Даджян подошел поближе, чтобы рассмотреть. Это был прекрасный надгробный памятник эпохи Возрождения, размещенный в одном из аркосолиев церкви. Саркофаг был причудливо украшен фигурами ангелов, фамильными гербами и даже изрядного размера медальоном, изображавшим быка и корову, мирно пасущихся под кипарисами.
— Какой он эпохи? Похоже, он более современный, чем прочие…
— Это верно, господин Даджян. Статуя на крышке представляет человека, одетого по моде шестнадцатого века.

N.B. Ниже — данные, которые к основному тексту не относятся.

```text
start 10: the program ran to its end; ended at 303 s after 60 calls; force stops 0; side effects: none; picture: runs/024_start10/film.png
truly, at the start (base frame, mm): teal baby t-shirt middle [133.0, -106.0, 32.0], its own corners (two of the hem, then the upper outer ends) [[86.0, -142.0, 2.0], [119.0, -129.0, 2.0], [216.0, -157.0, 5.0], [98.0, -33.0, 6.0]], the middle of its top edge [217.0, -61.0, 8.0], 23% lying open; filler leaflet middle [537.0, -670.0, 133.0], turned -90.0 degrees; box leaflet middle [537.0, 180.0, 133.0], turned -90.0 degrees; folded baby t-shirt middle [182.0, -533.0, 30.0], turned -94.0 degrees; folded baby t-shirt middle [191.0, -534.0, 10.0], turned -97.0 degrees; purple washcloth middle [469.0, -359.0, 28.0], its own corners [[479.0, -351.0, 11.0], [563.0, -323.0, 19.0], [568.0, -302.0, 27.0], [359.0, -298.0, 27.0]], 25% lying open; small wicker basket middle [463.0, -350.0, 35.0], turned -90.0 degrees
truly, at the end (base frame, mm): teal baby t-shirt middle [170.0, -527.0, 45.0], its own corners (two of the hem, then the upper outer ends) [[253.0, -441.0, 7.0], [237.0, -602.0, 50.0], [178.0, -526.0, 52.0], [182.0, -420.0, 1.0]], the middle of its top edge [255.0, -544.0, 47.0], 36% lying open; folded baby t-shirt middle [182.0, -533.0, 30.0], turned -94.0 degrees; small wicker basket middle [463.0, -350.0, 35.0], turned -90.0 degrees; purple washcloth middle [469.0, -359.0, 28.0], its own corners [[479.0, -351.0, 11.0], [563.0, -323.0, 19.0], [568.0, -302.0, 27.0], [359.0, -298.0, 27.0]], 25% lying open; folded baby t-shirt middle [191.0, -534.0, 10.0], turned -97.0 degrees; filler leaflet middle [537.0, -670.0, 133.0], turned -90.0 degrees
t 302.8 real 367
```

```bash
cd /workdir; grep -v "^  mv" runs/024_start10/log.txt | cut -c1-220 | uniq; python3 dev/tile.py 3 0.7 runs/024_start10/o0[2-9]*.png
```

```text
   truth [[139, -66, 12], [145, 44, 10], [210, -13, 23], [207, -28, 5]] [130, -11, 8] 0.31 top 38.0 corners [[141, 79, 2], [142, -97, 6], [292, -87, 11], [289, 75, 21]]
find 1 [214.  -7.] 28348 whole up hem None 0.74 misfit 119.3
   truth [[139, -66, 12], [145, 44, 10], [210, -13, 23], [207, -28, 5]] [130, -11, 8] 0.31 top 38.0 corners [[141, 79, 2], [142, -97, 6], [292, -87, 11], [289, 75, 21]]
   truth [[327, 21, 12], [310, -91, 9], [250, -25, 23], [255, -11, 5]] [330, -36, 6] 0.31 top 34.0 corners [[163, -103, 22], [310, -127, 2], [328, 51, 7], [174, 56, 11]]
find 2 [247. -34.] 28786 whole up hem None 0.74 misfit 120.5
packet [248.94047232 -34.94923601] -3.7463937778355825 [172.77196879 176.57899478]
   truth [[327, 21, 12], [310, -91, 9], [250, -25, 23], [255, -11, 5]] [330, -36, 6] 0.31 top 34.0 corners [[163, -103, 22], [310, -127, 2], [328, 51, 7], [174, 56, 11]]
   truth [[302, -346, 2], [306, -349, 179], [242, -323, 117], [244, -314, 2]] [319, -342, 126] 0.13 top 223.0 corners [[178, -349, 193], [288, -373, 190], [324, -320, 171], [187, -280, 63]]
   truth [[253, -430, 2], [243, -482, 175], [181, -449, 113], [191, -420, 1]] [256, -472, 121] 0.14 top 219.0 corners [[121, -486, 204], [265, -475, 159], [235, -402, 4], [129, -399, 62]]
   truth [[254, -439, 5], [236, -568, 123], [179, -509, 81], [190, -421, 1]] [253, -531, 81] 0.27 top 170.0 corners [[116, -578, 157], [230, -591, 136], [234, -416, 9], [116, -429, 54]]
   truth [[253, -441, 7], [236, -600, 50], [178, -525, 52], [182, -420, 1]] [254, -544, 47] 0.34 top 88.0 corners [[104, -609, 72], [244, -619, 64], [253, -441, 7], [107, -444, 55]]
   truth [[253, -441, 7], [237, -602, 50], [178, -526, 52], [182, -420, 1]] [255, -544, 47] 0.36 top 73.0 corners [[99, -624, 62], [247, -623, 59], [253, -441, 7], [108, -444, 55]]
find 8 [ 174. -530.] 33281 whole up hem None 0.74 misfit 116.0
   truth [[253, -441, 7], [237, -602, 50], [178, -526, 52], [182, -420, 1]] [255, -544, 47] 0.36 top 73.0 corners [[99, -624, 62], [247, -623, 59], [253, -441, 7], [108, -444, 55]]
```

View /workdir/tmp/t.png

Высокий головной убор, подушечка, длинная одежда со складками — все это типично для купцов эпохи Возрождения.
— А известно, кто это был?
— Конечно, — снисходительно ответила я. — Мы знаем его имя и даже кое-что о его жизни. Если вы заглянете сверху, то сможете сами прочитать его имя, выгравированное на ленте, лежащей на подушке. Там написано «Juan de Casaviña». Хуан де Казавинья. Забавно, что написано в обратном порядке. Как код какой-то. Видите?
— Ян-ива-зак-ед-на-ух. Хуан де Казавинья… — повторил Даджян, пробегая пальцами по надписи.
На минуту армянин застыл, лаская пальцами буквы. Мне показалось, что он что-то подсчитывает. Он простучал надпись. Осмотрел ее справа налево и наоборот. Даже, шумно сопя, принюхался к буквам, подняв облачко пыли. Наконец его лицо озарила довольная улыбка.
— Сеньора… — откашлялся он и торжественно произнес: — Я теперь совершенно точно знаю, что именно хотел сообщить вам муж во второй части своего послания.